We also examined two drug injection-related risk behaviors, such as ever sharing syringes/needles or injecting equipment, and found that both were significantly associated with testing positive for HCV. Fortunately, injection drug use is not common in Hungarian prisons. However, prison could be a suitable setting for conducting education programs on drug-related issues, client-centered prevention counseling, and tailored discussion of risk behaviors.

Although we had a great number of participants, we must note the following limitations. Since drug use is illegal, it is possible that some drug users chose to hide their history of drug use despite the clear explanation before enrollment that answers would be anonymous.

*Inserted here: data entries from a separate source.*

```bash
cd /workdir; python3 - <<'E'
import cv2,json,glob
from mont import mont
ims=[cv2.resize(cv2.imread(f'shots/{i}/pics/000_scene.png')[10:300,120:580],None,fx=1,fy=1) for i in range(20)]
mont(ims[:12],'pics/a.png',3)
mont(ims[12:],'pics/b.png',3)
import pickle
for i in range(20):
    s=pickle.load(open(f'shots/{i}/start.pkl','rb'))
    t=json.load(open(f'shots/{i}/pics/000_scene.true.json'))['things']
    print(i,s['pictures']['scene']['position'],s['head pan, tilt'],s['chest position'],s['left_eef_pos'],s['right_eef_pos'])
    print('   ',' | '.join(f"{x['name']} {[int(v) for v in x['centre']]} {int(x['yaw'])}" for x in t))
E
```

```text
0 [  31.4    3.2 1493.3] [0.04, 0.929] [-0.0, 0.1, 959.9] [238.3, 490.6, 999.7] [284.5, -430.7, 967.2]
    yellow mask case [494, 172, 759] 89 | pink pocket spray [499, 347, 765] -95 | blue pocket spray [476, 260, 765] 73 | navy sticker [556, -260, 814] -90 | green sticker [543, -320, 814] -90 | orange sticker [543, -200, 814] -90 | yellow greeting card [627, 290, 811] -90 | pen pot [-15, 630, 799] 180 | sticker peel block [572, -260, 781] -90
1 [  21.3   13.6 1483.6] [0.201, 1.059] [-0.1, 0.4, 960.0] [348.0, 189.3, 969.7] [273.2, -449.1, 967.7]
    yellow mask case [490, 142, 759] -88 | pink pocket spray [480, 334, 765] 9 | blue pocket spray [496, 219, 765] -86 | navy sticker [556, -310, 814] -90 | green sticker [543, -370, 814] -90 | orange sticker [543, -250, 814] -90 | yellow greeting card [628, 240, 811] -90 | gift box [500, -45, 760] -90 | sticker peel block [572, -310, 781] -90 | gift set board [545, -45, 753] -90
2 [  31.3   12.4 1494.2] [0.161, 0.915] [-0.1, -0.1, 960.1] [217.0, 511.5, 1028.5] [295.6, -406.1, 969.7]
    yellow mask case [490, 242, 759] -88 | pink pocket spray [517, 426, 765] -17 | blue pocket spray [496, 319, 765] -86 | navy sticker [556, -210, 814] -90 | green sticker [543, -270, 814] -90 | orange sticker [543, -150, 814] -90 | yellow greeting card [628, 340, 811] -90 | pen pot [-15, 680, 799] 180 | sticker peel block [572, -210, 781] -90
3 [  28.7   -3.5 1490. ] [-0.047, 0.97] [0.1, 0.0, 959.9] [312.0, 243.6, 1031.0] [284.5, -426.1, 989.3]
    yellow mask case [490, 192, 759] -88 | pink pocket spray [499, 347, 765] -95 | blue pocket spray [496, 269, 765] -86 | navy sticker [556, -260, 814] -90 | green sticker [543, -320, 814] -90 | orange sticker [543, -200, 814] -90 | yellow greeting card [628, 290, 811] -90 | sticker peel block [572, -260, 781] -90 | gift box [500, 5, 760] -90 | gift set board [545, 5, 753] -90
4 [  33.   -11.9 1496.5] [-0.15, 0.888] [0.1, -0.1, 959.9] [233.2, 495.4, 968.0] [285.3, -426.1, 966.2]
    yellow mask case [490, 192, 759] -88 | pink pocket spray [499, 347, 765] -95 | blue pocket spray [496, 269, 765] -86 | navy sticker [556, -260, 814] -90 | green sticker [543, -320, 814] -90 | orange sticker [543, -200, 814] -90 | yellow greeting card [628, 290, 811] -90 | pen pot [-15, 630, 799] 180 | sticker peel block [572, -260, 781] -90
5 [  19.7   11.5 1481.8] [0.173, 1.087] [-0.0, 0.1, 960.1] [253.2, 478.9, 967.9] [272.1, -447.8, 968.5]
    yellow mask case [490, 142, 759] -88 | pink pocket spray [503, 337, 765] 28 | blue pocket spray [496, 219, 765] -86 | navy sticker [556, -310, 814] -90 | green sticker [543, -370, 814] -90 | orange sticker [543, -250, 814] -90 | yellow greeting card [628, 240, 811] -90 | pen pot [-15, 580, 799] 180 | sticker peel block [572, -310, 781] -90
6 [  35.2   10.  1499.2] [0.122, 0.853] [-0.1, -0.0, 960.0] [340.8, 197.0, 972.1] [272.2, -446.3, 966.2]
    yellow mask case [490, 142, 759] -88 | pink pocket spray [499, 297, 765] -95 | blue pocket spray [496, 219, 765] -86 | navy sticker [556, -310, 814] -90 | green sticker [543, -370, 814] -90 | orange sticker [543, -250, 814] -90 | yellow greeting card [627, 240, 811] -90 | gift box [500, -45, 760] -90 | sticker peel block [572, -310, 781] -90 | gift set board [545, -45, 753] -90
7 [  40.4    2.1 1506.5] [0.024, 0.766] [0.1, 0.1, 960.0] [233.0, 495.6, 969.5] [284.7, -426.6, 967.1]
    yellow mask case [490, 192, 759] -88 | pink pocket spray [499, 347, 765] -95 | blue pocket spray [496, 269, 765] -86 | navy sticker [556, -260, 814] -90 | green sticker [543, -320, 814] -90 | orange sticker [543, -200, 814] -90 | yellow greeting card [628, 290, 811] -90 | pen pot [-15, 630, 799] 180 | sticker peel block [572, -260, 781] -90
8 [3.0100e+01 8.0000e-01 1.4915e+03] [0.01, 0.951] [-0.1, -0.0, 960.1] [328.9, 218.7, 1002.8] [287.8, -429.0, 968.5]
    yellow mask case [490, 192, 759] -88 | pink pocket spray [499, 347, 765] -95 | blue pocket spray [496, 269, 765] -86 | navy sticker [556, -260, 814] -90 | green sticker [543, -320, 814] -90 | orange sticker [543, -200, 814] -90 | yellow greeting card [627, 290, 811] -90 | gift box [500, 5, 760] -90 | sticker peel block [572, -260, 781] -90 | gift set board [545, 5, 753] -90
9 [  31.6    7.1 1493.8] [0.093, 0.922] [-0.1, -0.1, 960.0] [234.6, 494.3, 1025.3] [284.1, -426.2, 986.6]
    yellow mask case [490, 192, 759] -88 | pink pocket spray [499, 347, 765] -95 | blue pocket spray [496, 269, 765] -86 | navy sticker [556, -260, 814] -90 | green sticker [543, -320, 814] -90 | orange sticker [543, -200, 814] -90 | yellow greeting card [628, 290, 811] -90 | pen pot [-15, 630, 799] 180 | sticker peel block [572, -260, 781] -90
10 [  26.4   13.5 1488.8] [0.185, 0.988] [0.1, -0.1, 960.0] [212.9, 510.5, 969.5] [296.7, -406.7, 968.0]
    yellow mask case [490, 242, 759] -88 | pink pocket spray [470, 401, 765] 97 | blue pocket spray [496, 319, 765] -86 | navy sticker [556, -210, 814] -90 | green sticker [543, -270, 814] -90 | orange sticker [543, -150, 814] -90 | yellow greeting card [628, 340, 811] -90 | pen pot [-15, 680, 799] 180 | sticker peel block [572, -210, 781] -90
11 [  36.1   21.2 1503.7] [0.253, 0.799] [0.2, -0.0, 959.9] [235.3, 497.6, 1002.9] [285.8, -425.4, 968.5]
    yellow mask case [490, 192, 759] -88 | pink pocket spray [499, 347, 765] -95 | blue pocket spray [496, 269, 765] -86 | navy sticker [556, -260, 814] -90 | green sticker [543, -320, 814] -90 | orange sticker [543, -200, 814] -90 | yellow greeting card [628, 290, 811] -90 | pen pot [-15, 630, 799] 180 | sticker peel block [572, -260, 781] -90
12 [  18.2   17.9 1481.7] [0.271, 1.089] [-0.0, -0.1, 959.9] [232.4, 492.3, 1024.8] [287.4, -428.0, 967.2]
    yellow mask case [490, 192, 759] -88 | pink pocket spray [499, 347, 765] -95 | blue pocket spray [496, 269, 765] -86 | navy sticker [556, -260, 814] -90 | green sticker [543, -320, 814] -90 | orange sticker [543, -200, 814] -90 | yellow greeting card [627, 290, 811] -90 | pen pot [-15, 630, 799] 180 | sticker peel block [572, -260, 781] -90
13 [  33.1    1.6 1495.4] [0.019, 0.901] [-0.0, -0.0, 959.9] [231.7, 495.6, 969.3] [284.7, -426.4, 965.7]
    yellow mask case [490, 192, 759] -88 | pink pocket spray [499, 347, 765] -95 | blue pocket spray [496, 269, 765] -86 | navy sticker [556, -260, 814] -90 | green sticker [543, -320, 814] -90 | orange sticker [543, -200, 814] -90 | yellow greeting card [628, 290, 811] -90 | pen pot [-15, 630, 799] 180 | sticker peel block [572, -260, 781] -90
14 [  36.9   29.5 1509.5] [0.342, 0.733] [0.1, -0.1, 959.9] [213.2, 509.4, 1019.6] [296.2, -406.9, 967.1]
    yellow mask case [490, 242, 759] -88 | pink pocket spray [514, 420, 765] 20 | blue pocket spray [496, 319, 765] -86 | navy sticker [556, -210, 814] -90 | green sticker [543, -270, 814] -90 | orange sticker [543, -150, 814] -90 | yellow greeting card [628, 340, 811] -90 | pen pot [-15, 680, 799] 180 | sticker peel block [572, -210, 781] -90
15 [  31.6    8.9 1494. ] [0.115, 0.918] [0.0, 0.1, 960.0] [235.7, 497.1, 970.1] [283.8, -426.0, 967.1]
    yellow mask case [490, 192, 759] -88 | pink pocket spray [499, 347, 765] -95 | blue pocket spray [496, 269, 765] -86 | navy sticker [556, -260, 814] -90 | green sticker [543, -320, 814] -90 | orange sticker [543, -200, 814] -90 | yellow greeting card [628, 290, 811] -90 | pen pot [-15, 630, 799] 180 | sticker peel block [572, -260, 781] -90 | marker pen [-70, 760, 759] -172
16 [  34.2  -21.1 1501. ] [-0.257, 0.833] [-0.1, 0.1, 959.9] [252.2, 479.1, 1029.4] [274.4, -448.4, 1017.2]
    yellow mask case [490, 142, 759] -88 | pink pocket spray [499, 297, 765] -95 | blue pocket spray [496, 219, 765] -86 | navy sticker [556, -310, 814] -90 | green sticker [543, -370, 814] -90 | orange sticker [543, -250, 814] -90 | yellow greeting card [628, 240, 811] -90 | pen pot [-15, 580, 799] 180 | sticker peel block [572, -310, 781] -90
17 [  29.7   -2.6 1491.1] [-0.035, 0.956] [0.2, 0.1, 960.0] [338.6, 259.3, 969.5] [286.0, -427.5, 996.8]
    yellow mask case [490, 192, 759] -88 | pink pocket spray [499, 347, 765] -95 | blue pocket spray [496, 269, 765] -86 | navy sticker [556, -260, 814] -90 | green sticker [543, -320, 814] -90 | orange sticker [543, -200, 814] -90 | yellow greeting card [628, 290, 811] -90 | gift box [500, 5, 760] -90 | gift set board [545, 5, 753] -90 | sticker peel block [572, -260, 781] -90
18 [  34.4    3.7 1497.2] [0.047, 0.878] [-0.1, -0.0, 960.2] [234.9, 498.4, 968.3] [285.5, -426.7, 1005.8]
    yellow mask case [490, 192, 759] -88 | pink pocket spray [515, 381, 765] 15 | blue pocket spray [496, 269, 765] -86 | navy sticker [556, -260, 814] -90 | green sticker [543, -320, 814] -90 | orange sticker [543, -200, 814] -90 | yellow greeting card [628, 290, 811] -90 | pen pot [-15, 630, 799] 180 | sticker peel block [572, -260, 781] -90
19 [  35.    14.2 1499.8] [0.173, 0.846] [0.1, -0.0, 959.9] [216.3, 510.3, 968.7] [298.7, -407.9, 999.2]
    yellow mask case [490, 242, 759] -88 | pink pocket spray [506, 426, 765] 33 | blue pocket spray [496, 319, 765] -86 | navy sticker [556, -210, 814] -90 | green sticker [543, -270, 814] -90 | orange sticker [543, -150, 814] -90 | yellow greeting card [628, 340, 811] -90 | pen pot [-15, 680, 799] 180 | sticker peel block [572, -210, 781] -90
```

This possibility may cause an underestimation of the number of drug users and may influence the prevalence data of the infectious diseases. Questionnaire data collection started a year later and only in selected prisons. We did not find significant difference between the whole examined inmate population and the subsample regarding HCV prevalence, which suggests no important selection bias. Questionnaires were filled out by using the self-administration technique which may result in incorrect answers by misunderstanding some questions.

After our screening, measures were initiated for the provision of care and treatment for the infected prisoners if their status met the criteria for antiviral therapy. Antiviral therapy was started in 60.1% of the HCV PCR-positive prisoners. As the analysis indicated, most of the HCV-infected inmates were IDUs. IDUs outside the prison system are not likely to undergo antiviral treatment due to various reasons (lack of necessary abstinence, lack of health insurance, lack of knowledge about the diseases, and other barriers). Abstinence from illicit drug use is mandatory to undergo treatment in Hungary. Prisons are closed settings, where IDUs are less likely to use drugs. Thus, prisons provide an effective environment to treat HCV-infected individuals. These persons could hardly be otherwise reached and referred to treatment to prevent the transmission of HCV to others. The current law in Hungary provides health care for those who are incarcerated; thus, there is no such obstacle to treatment as in certain other countries.42 , 43 Identification of undiagnosed infected persons and commencement of antiviral treatment should be part of the screening process when an inmate is admitted to a prison.